We use log-file chain-analysis to derive and promote secondary and tertiary links to otherwise-unrelated documents in our help-system (a collection of 10m docs).
This is especially helpful in bridging otherwise separate taxonomies. e.g. SQL docs vs. IIS docs.
I know AccessData uses them in their forensic password-cracking tools. It lets you explore the more likely password phrases first, resulting in faster password recovery (on average).
Markov chains are used by search companies like bing to infer the relevance of documents from the sequence of clicks made by users on the results page. The underlying user behaviour in a typical query session is modeled as a markov chain , with particular behaviours as state transitions...
for example if the document is relevant, a user may still examine more documents (but with a smaller probability) or else he may examine more documents (with a much larger probability).
There are some commercial Ray Tracing systems that implement Metropolis Light Transport (invented by Eric Veach, basically he applied metropolis hastings to ray tracing), and also Bi-Directional- and Importance-Sampling- Path Tracers use Markov-Chains.
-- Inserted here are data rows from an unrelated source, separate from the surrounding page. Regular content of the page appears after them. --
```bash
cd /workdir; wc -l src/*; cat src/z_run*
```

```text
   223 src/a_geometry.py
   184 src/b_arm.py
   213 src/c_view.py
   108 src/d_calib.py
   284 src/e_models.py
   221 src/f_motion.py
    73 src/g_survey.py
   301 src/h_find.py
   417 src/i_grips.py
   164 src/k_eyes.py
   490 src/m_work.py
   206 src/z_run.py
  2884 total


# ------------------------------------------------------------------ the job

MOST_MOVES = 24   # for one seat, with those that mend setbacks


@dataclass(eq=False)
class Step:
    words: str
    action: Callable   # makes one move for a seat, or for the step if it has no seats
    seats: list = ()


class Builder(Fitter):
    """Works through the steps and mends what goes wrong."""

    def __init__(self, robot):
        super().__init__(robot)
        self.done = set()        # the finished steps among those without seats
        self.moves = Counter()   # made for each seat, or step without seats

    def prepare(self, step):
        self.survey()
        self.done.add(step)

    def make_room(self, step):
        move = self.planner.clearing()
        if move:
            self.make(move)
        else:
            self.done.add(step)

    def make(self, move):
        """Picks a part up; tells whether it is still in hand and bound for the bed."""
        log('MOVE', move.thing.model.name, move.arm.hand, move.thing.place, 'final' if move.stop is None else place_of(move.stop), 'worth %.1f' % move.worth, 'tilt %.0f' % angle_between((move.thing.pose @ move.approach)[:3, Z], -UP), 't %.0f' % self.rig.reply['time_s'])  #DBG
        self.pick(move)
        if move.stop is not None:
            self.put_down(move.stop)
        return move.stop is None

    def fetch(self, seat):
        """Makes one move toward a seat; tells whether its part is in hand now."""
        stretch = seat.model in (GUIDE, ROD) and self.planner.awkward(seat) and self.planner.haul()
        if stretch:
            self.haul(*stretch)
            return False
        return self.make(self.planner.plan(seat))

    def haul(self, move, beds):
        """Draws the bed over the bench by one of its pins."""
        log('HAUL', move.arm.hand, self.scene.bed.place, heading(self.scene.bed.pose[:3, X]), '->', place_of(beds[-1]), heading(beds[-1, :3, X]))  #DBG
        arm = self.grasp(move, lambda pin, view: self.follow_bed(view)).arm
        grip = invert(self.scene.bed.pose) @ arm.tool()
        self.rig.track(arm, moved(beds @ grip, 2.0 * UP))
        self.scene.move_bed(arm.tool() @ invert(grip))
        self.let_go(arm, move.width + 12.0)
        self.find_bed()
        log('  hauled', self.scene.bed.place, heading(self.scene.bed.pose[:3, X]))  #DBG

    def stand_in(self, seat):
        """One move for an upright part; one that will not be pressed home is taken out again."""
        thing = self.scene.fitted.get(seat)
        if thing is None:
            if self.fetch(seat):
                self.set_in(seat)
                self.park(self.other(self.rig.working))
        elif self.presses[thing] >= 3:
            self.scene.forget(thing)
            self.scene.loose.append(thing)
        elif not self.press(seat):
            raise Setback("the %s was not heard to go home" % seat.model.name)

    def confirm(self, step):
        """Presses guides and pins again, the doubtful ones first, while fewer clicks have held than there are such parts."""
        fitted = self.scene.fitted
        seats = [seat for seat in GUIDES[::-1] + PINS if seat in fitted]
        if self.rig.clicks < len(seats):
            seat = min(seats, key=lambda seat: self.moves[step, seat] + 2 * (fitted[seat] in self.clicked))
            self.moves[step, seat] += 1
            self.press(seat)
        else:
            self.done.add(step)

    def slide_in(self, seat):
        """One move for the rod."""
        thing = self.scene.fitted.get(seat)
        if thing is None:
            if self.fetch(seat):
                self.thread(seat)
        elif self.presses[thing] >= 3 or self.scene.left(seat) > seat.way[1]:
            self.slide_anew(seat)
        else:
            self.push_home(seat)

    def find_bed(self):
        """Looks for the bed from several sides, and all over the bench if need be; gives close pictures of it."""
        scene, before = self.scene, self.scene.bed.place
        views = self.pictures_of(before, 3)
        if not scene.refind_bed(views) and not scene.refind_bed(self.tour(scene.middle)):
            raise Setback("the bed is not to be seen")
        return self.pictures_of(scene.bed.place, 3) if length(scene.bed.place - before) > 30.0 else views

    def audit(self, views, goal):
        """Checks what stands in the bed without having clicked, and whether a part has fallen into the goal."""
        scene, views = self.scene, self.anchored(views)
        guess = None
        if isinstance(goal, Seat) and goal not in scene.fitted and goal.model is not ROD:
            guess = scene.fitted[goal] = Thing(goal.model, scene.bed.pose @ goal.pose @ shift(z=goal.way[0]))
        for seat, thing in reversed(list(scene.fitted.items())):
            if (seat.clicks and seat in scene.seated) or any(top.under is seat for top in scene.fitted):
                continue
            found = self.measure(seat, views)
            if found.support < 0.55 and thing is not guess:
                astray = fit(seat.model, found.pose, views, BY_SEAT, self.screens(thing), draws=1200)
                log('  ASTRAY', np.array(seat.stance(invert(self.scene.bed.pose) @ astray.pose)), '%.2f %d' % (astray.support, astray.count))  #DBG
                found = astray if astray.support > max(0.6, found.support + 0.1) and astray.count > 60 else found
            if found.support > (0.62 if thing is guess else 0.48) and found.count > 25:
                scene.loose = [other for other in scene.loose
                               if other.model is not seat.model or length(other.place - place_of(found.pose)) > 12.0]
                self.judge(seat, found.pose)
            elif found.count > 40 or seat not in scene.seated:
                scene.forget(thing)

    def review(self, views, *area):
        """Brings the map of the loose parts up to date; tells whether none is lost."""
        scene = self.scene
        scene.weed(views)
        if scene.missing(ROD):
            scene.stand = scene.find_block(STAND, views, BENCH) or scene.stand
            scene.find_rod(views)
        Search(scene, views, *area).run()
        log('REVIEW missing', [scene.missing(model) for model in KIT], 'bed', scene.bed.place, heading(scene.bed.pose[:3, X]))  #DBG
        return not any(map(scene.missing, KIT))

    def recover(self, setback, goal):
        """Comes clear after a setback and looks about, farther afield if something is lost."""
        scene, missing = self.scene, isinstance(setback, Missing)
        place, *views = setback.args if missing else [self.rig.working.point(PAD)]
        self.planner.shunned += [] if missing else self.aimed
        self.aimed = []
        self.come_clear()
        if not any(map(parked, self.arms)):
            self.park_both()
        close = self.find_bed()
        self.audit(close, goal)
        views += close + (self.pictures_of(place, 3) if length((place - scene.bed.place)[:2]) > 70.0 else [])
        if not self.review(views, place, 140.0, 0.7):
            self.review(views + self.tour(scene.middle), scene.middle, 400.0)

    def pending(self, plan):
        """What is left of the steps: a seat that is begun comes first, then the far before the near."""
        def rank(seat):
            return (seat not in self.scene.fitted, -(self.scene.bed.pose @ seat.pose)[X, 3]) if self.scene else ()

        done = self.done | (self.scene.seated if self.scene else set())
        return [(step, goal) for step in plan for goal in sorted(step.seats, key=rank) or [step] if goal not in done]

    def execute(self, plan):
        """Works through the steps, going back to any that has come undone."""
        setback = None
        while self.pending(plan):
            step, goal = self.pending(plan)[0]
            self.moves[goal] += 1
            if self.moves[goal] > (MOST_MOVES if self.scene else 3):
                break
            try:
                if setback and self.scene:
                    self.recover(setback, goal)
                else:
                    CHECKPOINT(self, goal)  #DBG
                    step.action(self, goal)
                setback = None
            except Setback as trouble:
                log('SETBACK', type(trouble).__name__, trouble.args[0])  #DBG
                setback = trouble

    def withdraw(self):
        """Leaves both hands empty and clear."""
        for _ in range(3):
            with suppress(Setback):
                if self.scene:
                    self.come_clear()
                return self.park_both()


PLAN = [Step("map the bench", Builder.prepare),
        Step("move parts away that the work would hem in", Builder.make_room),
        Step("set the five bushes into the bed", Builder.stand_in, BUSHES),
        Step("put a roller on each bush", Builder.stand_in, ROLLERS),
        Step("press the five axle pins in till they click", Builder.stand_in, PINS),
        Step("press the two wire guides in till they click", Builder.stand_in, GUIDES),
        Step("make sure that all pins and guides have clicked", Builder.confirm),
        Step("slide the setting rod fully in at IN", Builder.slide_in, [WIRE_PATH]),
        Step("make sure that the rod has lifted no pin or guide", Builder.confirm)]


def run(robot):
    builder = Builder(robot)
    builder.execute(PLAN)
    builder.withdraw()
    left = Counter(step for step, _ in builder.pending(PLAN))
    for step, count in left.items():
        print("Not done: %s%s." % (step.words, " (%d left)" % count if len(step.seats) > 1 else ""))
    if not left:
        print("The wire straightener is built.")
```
The bold texts are googlable, I omitted further explanation for the sake of this thread.
We plan to use it for predictive text entry on a handheld device for data entry in an industrial environment. In a situation with a reasonable vocabulary size, transitions to the next word can be suggested based on frequency. Our initial testing suggests that this will work well for our needs.
IBM has CELM. Check out this link:
http://www.research.ibm.com/journal/rd/513/labbi.pdf
I recently stumbled on a blog example of using markov chains for creating test data...
http://github.com/emelski/code.melski.net/blob/master/markov/main.cpp
Markov model is a way of describing a process that goes through a series of states.
HMMs can be applied in many fields where the goal is to recover a data sequence that is not immediately observable (but depends on some other data on that sequence).
Common applications include:
Crypt-analysis, Speech recognition, Part-of-speech tagging, Machine translation, Stock Prediction, Gene prediction, Alignment of bio-sequences, Gesture Recognition, Activity recognition, Detecting browsing pattern of a user on a website.
Markov Chains can be used to simulate user interaction, f.g. when browsing service.
My friend was writing as diplom work plagiat recognision using Markov Chains (he said the input data must be whole books to succeed).
It may not be very 'business' but Markov Chains can be used to generate fictitious geographical and person names, especially in RPG games.
Markov Chains are used in life insurance, particularly in the permanent disability model. There are 3 states
0 - The life is healthy
1 - The life becomes disabled
2 - The life dies
In a permanent disability model the insurer may pay some sort of benefit if the insured becomes disabled and/or the life insurance benefit when the insured dies. The insurance company would then likely run a monte carlo simulation based on this Markov Chain to determine the likely cost of providing such an insurance.